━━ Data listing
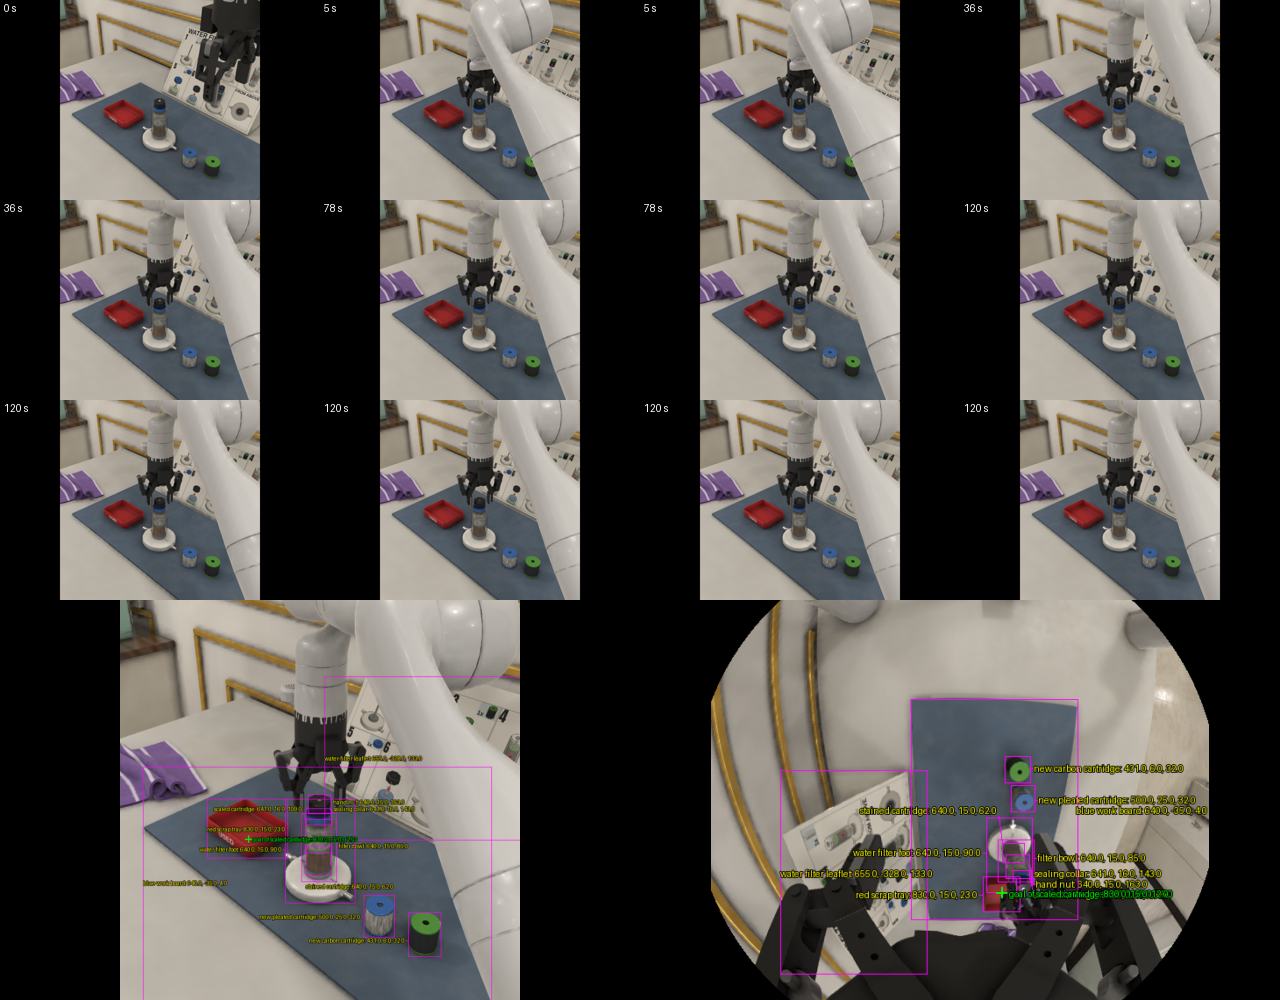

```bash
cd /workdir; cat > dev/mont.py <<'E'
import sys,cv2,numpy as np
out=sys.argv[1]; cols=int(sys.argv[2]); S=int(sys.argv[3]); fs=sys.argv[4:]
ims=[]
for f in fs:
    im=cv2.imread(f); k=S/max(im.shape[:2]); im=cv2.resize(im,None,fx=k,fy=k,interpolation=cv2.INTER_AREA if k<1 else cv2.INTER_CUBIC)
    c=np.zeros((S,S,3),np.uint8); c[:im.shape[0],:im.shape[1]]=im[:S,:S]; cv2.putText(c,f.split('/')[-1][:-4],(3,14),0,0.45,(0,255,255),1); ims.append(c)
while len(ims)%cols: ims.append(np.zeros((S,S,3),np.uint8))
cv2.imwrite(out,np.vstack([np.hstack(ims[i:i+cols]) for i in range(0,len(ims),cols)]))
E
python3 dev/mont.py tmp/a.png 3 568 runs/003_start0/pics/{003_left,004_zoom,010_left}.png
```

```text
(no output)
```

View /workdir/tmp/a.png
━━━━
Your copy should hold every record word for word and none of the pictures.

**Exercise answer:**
```bash
cd /workdir; cat > dev/mont.py <<'E'
import sys,cv2,numpy as np
out=sys.argv[1]; cols=int(sys.argv[2]); S=int(sys.argv[3]); fs=sys.argv[4:]
ims=[]
for f in fs:
    im=cv2.imread(f); k=S/max(im.shape[:2]); im=cv2.resize(im,None,fx=k,fy=k,interpolation=cv2.INTER_AREA if k<1 else cv2.INTER_CUBIC)
    c=np.zeros((S,S,3),np.uint8); c[:im.shape[0],:im.shape[1]]=im[:S,:S]; cv2.putText(c,f.split('/')[-1][:-4],(3,14),0,0.45,(0,255,255),1); ims.append(c)
while len(ims)%cols: ims.append(np.zeros((S,S,3),np.uint8))
cv2.imwrite(out,np.vstack([np.hstack(ims[i:i+cols]) for i in range(0,len(ims),cols)]))
E
python3 dev/mont.py tmp/a.png 3 568 runs/003_start0/pics/{003_left,004_zoom,010_left}.png
```

```text
(no output)
```

View /workdir/tmp/a.png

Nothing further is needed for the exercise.